I want you to know that I haven't forgotten you.  August 5th, your due date, sort of came and went without us doing anything substantial, but I was thinking about you then just as I am now.  

You'd be going on three months old at this point... Instead we are waiting for your little brother or sister to be born any day now.  As excited as I am to meet the new baby, there's still a part of me that knows that you should be here too.  

I know I never got to hold you or snuggle you.  We lost you only a few weeks after discovering that you existed, and the ache is still very much present.  You are you.  A unique creation, made from love whom I never got to meet, but a real person with an eternal soul,  You were there, and then you were gone.  This pregnancy has definitely helped me to heal, but in no way can this baby ever replace you.
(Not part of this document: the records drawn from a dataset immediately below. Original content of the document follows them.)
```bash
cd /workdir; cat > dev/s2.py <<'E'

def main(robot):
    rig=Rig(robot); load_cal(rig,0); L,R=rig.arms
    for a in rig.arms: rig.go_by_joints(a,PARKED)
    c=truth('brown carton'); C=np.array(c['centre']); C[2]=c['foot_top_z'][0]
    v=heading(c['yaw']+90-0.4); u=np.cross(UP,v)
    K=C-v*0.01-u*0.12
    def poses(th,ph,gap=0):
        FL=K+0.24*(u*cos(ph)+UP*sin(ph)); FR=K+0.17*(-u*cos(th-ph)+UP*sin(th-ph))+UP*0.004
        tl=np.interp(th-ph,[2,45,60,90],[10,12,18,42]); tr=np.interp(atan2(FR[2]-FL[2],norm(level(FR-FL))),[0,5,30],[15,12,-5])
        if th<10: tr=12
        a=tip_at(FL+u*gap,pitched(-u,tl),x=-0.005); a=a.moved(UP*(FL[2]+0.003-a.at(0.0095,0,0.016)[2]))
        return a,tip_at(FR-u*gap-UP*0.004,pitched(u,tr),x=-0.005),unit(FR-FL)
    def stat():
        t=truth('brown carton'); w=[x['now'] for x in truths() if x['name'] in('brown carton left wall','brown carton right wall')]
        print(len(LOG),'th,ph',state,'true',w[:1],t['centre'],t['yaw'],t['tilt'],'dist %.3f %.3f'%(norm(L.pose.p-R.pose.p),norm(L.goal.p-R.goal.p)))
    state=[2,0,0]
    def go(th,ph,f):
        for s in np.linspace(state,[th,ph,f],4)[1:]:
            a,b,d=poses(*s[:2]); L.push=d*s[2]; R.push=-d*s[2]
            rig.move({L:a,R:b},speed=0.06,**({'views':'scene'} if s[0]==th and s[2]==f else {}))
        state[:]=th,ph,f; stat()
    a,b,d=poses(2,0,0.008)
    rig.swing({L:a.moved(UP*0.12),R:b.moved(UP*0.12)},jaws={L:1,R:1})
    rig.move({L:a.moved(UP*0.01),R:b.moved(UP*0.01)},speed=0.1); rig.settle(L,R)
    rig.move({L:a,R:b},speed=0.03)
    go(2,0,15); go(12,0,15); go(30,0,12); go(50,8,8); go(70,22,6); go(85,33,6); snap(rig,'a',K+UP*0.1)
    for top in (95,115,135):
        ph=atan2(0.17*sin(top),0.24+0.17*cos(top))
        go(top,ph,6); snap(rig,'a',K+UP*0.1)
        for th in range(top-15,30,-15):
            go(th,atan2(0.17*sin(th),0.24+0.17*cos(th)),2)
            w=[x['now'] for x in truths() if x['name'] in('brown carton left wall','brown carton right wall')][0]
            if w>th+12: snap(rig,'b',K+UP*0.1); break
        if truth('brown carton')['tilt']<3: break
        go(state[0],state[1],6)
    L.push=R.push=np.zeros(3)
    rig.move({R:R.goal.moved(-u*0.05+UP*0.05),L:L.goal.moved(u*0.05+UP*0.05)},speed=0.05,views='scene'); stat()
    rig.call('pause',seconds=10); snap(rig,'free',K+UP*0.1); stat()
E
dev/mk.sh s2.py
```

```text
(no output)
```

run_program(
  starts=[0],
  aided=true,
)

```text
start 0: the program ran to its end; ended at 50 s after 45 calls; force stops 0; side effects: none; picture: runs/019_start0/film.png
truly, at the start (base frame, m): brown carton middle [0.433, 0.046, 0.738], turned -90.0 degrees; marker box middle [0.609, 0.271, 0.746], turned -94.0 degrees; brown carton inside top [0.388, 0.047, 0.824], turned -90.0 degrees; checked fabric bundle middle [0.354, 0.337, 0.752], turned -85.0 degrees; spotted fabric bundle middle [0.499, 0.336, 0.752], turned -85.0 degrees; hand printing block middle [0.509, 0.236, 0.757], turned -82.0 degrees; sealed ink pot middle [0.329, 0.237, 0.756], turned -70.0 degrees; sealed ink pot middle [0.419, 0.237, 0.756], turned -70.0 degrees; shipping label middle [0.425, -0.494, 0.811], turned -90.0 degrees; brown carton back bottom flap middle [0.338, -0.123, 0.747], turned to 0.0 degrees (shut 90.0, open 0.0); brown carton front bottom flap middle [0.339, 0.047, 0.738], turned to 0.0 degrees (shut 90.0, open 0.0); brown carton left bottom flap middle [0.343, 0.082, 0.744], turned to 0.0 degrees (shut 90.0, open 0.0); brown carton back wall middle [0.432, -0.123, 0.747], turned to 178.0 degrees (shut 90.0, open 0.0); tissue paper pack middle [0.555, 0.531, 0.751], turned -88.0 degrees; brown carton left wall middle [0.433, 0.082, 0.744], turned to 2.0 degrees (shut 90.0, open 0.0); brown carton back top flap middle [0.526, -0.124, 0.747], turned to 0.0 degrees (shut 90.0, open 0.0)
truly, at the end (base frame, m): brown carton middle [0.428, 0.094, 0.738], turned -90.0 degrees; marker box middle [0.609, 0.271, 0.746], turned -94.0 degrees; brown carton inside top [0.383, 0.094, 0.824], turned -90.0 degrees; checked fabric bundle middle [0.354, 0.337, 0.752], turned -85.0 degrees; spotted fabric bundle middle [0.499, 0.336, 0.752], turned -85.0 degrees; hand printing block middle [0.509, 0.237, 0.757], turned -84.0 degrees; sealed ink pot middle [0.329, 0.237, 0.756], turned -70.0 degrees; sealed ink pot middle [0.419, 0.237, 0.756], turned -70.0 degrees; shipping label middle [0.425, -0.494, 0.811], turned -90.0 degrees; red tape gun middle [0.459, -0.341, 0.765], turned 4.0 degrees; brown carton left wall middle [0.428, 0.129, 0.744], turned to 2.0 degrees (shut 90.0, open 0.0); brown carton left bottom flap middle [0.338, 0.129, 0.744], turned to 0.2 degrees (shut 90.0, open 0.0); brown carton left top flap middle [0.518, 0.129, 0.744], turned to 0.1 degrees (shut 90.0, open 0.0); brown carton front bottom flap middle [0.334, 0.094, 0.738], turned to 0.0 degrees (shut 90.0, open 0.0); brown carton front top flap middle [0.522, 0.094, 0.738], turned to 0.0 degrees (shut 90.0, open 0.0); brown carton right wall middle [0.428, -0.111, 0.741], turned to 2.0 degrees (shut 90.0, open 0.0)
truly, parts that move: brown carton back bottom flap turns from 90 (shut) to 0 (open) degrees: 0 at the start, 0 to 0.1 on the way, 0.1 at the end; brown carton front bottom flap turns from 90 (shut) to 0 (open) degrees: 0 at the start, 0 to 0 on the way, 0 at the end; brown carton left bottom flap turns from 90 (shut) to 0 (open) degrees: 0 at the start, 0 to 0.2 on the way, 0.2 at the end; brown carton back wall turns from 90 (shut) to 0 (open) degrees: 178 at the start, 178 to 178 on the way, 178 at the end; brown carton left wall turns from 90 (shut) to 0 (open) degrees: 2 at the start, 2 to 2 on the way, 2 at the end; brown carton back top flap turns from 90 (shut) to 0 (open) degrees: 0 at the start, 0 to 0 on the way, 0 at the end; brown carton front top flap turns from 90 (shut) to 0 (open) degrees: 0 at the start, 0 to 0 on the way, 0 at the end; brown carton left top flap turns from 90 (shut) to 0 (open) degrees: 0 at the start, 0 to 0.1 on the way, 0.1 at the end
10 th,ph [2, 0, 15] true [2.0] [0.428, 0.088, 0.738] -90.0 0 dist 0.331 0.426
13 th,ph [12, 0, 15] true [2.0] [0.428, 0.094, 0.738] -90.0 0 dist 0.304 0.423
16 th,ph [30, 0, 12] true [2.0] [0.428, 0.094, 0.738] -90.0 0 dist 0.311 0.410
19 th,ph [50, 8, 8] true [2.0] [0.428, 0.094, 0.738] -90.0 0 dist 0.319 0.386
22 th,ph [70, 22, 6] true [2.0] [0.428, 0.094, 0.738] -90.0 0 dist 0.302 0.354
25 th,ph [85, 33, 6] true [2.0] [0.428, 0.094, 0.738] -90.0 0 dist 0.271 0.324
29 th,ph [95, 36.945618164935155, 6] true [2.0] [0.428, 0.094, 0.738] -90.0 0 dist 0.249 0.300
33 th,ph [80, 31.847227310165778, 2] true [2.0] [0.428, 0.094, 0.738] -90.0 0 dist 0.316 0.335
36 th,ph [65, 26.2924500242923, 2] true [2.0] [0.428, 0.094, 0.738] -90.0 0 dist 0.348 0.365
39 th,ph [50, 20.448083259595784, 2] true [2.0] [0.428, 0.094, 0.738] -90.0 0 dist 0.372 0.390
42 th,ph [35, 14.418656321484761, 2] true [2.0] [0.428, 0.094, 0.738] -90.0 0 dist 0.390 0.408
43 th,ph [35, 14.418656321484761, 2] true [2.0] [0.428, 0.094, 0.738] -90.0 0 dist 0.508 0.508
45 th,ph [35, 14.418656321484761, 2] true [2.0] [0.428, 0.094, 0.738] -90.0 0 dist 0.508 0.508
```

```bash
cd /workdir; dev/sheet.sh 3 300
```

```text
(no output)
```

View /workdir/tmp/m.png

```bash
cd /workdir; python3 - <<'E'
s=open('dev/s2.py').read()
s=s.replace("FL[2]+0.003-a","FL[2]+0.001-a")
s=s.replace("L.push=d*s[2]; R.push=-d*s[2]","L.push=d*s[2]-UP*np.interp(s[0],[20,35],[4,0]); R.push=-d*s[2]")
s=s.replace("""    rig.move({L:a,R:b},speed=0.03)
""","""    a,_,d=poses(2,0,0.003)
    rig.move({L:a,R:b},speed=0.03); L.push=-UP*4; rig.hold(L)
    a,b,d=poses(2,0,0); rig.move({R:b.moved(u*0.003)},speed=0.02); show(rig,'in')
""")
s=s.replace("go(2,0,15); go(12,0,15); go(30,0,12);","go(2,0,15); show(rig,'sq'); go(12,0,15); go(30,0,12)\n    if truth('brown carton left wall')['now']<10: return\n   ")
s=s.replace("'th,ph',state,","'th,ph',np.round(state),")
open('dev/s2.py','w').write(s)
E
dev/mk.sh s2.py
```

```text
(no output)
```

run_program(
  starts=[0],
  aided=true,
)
Little Saint, I haven't forgotten you.  Every morning on our drive to daycare your big sister and I say our morning prayers and always ask for the intercession of Our Lady and you, our Little Saint, in the intentions of the day.  What a blessing it is to know that you and Mama Mary are taking our prayers and petitions to Jesus for us daily!  Thank you for those prayers.  You know how much we need them!

Before your little brother or sister is born, your Dad and I knew that it was important that you, our Little Saint, had a name.  It's a name that's been on my heart since that cold night in December when I took my grief to the adoration chapel and God whispered your name.


And so, little David, my Little Saint, please know that I haven't forgotten you and that I love you.  I know that we'll meet each other some day, and that brings me so much joy and peace.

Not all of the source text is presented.